A Pablo Picasso portrait of his mistress and ‘golden muse’ Marie-Therese Walter sold for £28.6 million (€33 million), leading an important Sotheby’s auction of impressionist, modern and surrealist art.

Prices for the most sought-after works have soared in recent years

The sale was the first of a series held in London this month by Sotheby’s, Christie’s and smaller auction houses in the latest barometer of the strength of the high-end art market.

Prices for the most sought-after works have soared in recent years despite broader economic concerns, with collectors in China, Russia and the Middle East joining more established patrons in Europe and the US.

Subtracting the buyer’s premium of more than 10 per cent, the amount realised for the 1932 Picasso was at the lower end of pre-sale estimates of £25-£35 million (circa €29-€38 million).

Nonetheless, it was comfortably the top lot of an evening when a series of works on paper by Austrian artist Egon Schiele arguably stole the limelight.

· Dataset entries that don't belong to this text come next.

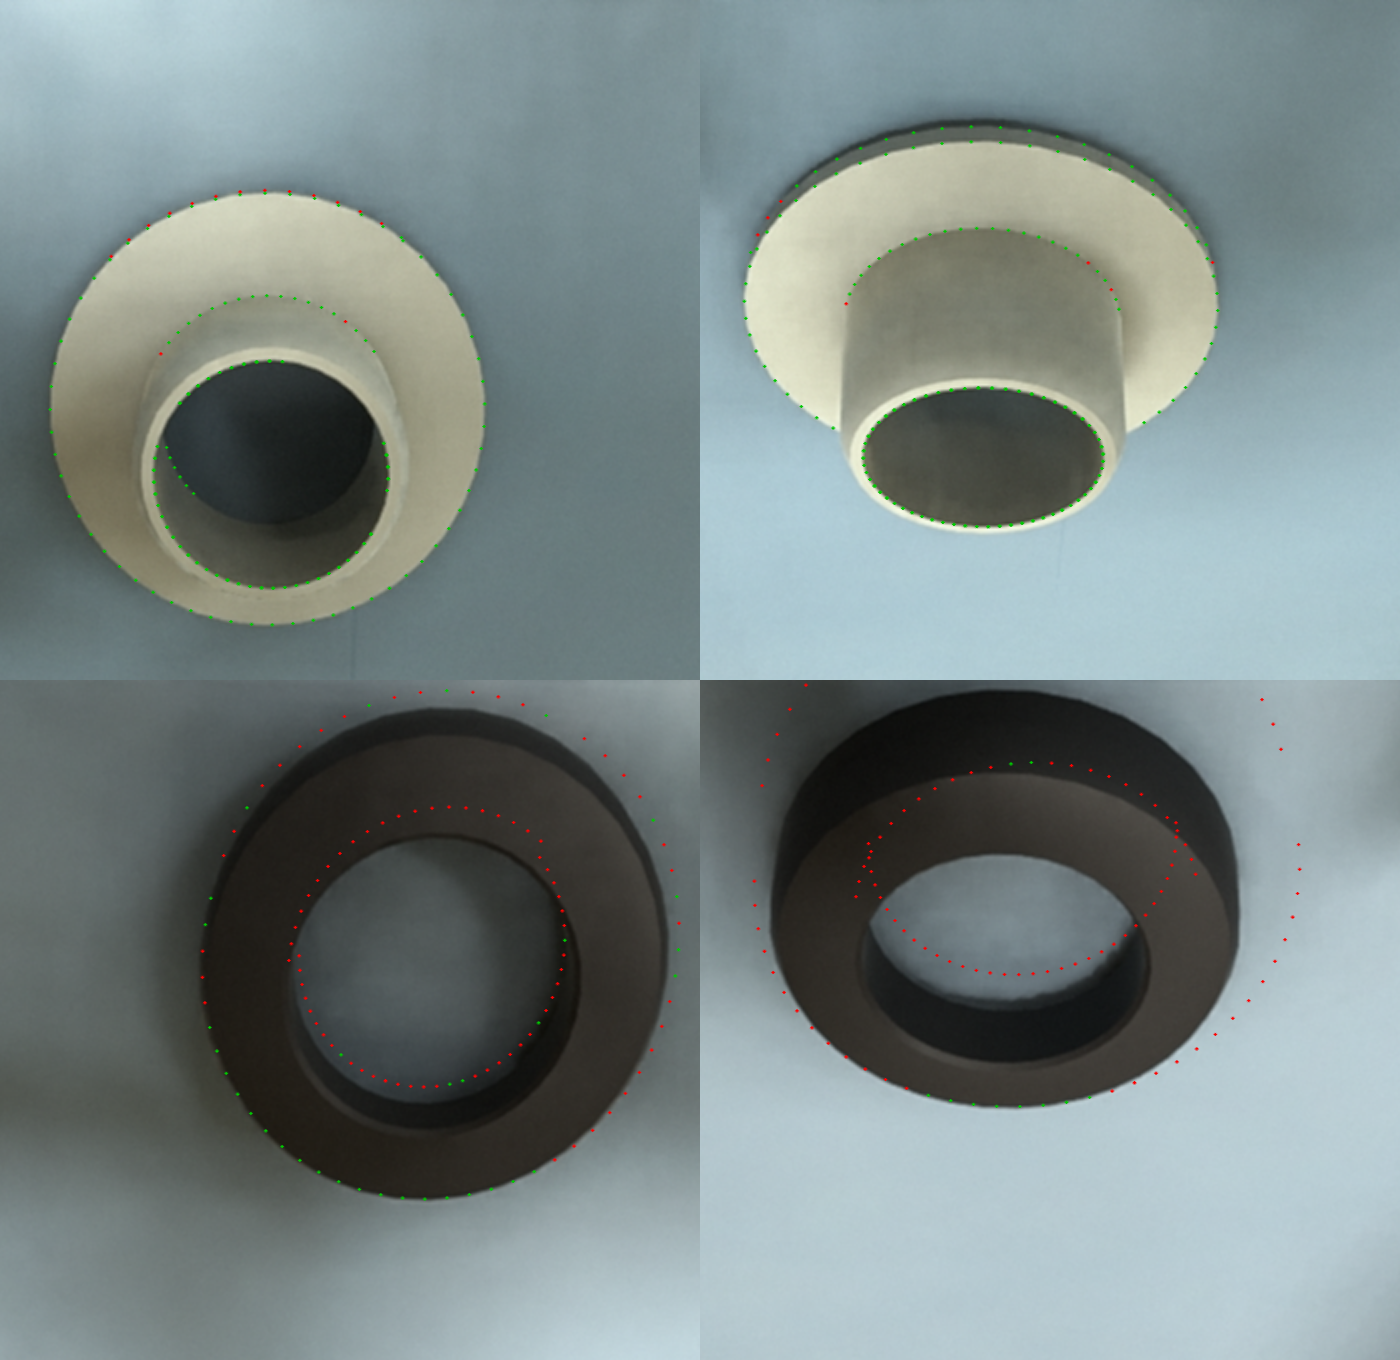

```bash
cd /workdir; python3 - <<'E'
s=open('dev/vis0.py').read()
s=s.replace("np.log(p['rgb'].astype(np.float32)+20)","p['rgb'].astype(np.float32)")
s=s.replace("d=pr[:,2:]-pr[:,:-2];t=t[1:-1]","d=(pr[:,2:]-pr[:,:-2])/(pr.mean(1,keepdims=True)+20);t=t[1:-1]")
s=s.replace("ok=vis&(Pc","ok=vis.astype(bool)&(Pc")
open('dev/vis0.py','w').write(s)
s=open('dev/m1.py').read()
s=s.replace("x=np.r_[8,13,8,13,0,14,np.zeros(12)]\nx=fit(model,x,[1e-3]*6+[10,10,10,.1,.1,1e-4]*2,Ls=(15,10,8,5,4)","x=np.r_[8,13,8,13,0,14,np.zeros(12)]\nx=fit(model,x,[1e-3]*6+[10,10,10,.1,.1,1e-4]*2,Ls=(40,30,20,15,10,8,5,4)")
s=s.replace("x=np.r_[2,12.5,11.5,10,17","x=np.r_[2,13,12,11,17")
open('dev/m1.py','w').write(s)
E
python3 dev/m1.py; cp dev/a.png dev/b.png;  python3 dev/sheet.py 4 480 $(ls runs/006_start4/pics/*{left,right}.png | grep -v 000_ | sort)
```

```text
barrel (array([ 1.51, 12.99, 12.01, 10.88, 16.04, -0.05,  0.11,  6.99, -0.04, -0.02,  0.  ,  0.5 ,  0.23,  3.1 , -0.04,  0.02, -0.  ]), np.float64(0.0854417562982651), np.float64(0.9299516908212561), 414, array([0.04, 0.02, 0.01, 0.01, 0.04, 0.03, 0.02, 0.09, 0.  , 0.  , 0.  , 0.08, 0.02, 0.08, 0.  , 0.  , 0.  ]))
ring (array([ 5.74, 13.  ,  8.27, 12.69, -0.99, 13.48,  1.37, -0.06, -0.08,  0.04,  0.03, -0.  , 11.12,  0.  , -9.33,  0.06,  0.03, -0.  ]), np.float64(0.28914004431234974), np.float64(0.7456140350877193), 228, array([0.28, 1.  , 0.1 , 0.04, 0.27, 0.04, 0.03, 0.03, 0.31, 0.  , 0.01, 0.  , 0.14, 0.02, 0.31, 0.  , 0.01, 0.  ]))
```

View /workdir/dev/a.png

Schiele’s 1914 Lovers (Self-Portrait with Wally) fetched £7.9 million (€9.1 million), an auction record for the artist for a work on paper.

Also sold by the Leopold Museum in Vienna was his Self-Portrait in Green Shirt with Eyes Closed which sold for £5.1 million (€5.9 million), well above expectations of between £1.8 million (€2 million) and £2.5 million (€2.9 million).

The combined tally for Schiele works, sold by the museum to help settle a long-running restitution case involving art, deemed to have been stolen by the Nazis in the 1930s, was £14 million (€16.1 million).

Other lots fared less well, notably Max Beckmann’s Before the Ball – Two Women with a Cat which went unsold despite pre-sale estimates of £5-£8 million (€5.7-€9.2 million).

Overall the evening brought in £121.1 million (€140 million) in sales, within expectations of £103-£149 million (€119-€172 million). Sotheby’s said it was their second highest total from an equivalent sale in London.

“Bidders, both new to the market as well as seasoned buyers, reacted with great enthusiasm, in particular to the selection of impressionist works that were considered to be the strongest offering in many years,” said Helena Newman, chair of Sotheby’s impressionist and modern art in Europe.